Candidates running for Missouri Governor participated Friday in a forum in Branson. The debate was part of a Missouri Press Association convention.

Eric Greitens

Eric Greitens

The candidates included Democratic Attorney General Chris Koster, Republican and former Navy SEAL Eric Greitens, Independent Lester Turilli Jr., Libertarian Cisse Spragins and Don Fitz for the Green Party.

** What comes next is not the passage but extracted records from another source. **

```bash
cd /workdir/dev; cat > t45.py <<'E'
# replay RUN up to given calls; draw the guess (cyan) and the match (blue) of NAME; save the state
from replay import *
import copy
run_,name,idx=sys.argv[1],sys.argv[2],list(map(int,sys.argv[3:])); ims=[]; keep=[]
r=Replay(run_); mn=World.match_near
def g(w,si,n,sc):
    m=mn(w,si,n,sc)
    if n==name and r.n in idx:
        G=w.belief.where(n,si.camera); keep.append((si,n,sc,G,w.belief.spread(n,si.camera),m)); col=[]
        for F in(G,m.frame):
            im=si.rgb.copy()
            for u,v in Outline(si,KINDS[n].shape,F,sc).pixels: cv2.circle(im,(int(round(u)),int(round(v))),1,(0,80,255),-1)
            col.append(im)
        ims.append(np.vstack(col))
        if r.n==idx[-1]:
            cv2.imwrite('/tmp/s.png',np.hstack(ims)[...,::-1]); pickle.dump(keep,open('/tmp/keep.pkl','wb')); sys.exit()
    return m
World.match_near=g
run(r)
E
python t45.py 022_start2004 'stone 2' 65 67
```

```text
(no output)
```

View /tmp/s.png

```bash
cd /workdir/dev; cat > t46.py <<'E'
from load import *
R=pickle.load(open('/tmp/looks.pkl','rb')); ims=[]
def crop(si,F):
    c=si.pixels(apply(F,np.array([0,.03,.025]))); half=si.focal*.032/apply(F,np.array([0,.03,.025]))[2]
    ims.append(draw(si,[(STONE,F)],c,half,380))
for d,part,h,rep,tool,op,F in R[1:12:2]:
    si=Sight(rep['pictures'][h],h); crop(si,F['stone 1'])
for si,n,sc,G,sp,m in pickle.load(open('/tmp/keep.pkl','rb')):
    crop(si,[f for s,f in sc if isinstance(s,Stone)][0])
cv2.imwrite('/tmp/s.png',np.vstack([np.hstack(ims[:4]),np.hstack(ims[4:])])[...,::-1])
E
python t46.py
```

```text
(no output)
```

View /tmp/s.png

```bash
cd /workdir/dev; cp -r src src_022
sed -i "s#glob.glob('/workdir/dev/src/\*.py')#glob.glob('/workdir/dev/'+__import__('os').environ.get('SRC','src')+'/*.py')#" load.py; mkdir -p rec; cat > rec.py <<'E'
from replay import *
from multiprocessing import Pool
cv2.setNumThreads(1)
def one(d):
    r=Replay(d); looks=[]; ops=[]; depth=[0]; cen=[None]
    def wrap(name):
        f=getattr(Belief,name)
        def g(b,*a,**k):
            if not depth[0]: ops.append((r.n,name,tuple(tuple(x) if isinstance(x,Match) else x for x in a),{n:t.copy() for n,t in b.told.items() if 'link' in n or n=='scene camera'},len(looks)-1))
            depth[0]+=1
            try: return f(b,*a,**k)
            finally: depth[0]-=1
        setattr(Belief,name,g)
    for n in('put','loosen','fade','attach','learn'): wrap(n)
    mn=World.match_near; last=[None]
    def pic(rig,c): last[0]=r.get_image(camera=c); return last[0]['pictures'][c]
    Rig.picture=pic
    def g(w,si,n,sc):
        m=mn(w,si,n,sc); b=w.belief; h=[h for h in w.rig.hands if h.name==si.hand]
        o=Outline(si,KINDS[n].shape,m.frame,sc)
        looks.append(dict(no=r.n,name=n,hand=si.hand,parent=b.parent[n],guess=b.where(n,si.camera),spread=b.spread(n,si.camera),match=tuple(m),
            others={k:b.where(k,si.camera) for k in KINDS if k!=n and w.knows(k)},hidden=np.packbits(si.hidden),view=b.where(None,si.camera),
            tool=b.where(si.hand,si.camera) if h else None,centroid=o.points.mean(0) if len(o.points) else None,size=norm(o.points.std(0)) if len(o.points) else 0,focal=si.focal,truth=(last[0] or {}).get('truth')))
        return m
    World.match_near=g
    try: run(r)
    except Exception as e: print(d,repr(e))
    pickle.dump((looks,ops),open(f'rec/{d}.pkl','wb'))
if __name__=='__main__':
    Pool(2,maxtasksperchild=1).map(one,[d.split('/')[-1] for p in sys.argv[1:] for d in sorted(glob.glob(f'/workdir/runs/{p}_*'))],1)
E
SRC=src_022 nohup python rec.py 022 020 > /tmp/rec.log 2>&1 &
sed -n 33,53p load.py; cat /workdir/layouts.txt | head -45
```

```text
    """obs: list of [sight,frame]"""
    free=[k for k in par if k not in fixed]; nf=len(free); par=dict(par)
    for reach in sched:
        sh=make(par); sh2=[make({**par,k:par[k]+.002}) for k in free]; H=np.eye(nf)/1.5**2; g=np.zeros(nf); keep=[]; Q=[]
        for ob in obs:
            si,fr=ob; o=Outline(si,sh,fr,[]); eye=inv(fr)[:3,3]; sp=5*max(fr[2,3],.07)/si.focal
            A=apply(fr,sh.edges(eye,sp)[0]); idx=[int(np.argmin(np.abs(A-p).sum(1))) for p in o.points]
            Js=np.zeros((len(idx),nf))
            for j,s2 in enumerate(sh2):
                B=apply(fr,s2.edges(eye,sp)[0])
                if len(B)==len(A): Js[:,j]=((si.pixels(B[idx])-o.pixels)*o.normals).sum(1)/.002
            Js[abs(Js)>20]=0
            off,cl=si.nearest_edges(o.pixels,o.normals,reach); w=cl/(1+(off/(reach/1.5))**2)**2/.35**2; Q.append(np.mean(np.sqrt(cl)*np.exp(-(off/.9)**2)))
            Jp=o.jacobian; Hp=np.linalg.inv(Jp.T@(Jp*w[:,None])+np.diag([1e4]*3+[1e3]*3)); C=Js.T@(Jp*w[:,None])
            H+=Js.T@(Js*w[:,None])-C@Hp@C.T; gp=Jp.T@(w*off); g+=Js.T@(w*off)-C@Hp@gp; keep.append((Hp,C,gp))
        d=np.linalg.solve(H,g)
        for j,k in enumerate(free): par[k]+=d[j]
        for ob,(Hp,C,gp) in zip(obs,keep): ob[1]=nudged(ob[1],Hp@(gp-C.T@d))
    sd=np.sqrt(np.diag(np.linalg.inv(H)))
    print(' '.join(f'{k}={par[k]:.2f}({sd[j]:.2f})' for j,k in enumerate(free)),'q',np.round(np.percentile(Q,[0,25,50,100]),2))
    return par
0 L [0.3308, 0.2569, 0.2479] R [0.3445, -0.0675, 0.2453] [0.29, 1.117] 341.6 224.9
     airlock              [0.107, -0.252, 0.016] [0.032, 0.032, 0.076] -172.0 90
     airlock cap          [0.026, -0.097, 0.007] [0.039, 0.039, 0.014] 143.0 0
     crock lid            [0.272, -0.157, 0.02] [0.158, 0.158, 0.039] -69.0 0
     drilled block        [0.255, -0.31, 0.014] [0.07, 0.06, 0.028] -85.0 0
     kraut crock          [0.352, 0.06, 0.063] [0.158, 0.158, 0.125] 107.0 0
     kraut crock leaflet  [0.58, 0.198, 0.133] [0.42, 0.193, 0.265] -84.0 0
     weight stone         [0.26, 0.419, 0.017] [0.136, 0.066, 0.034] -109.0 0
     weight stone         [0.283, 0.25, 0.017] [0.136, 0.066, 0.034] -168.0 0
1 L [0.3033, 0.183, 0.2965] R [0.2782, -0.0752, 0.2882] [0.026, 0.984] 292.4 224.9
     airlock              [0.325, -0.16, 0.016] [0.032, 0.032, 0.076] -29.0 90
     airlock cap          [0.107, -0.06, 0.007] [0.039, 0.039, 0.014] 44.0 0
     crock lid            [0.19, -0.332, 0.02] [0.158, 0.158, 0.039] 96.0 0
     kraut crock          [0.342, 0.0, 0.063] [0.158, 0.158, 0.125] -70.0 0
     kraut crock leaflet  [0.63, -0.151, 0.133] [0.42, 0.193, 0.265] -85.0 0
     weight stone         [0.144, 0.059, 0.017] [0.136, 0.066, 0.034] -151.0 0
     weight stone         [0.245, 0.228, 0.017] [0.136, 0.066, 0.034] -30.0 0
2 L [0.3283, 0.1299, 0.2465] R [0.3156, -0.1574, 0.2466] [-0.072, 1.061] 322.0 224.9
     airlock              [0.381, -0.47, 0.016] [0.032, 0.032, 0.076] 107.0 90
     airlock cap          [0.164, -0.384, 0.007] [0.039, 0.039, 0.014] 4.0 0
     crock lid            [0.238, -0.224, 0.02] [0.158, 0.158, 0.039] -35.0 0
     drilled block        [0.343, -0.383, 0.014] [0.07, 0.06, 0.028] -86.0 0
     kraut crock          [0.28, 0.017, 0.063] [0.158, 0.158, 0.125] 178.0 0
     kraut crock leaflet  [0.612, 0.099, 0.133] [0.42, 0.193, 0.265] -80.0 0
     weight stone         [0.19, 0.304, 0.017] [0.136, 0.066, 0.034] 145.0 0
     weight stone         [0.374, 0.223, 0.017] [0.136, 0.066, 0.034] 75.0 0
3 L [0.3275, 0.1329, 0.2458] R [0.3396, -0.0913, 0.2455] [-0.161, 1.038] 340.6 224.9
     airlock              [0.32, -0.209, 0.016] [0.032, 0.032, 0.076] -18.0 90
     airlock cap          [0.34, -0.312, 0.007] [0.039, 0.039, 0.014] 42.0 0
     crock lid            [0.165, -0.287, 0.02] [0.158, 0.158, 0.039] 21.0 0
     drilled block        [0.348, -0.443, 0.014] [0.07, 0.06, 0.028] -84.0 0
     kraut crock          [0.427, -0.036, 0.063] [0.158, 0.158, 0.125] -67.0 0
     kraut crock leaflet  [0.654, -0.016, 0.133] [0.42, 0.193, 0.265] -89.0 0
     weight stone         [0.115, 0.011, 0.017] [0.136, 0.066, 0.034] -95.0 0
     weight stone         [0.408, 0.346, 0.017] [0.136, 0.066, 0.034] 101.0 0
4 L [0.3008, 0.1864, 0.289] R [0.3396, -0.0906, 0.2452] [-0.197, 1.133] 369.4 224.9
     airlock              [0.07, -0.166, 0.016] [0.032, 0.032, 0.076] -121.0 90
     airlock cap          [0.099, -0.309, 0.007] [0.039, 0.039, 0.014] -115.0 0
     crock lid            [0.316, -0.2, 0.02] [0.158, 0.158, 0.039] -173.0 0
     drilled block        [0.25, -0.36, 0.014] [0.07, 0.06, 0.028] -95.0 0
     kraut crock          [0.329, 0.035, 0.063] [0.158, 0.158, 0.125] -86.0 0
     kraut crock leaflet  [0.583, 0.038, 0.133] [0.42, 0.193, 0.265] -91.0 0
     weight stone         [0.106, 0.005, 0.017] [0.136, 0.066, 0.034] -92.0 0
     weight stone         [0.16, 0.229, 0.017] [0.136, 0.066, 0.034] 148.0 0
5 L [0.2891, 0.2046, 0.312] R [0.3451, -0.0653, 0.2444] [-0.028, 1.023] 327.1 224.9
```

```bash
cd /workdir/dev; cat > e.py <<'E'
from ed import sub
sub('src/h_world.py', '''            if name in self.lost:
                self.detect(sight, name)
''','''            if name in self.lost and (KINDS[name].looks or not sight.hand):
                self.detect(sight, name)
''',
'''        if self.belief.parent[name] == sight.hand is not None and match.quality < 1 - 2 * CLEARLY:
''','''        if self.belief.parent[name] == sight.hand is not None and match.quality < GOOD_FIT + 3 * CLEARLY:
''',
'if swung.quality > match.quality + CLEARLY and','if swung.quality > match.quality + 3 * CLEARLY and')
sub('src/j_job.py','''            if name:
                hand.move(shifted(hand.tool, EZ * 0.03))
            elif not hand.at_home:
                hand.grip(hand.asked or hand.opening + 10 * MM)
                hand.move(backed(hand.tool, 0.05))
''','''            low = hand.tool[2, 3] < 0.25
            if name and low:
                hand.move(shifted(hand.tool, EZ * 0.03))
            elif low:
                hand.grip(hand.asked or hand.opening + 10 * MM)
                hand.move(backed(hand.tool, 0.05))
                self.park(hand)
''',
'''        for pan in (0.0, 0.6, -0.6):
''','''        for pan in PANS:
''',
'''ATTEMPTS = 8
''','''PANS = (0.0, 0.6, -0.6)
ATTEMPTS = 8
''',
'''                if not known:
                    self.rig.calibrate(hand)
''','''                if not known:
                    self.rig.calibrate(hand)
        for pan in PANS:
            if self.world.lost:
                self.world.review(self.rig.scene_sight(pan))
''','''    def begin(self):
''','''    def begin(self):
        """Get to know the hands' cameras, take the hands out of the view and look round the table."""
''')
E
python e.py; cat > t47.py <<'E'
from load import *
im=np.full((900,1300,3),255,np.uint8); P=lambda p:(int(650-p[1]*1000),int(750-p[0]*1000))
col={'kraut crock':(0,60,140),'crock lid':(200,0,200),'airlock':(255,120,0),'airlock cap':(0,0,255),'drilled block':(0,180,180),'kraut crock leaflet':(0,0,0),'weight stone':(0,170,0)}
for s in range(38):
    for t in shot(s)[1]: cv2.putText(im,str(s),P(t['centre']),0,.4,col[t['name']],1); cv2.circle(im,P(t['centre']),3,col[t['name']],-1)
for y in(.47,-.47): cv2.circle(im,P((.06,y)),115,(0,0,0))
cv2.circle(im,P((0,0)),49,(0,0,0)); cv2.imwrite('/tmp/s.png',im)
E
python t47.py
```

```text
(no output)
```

Several topics were covered, including education, labor union issues, expanding Medicaid and ways to fund Missouri’s infrastructure needs.

Koster says Missouri is missing out on about $2 billion annually by not accepting federal funding that would expand Medicaid.

“It will create 40,000 new jobs and improve the health care of about 300,000 Missourians,” says Koster.

He says Missouri is losing a rural hospital about every eight months and has been for about the last three years.

“We lost the hospital at Osceola. We lost the hospital at Mt. Vernon, at Springfield at Farmington and at Reynolds County. It’s because the economics of healthcare have changed and unfortunately, unless we adapt to the new reality, we will in all likelihood continue to lose ground in rural healthcare across this state,” says Koster.

Greitens says Obamacare is full of broken promises.

“They told people you could keep your doctor, well you couldn’t. They told people your premiums would go down and in fact, they went up. In states that have expanded Obamacare, they’re actually going bankrupt,” says Greitens.

Koster says Missouri must fully fund the formula used for Missouri’s schools. He says the foundation formula has been underfunded for many years.

Attorney General Chris Koster/AG office

Attorney General Chris Koster/AG office

“Higher education in the state, investment in it has been cut by 40 percent. The K-12 budget, the foundation formula itself, has seen about a 25 percent decline,” says Koster.

He says Missouri’s greatest economic driver is education.

“If I’m governor of this state, every child is going to go to school five days a week,” says Koster. “We’re going to raise teacher salaries and raise teacher quality at the same time so that we put in standards so that the best in the brightest are in our schools teaching children.”

Greitens says educational opportunities for Missouri children must improve.

“Missouri spends about the national average on our kids in schools, but we are 40th in teacher pay and 47th in starting teacher pay. We need to make sure that money actually makes it to the teachers and the kids, that it actually makes it into the classrooms.”

He says Missouri must fight against big government programs and let teachers and parents design an education system for students.

Greitens says student achievement must improve in Missouri’s K through 12 schools, especially among minorities.

“Only 2.7 percent of African-American kids in Missouri graduate from high school having passed one single advanced placement class. It’s the third worst rate in the nation,” says Greitens.

Recent polling shows Koster ahead of Greitens by about 16 points.

Due to term limits Governor Jay Nixon (D) is serving his final year.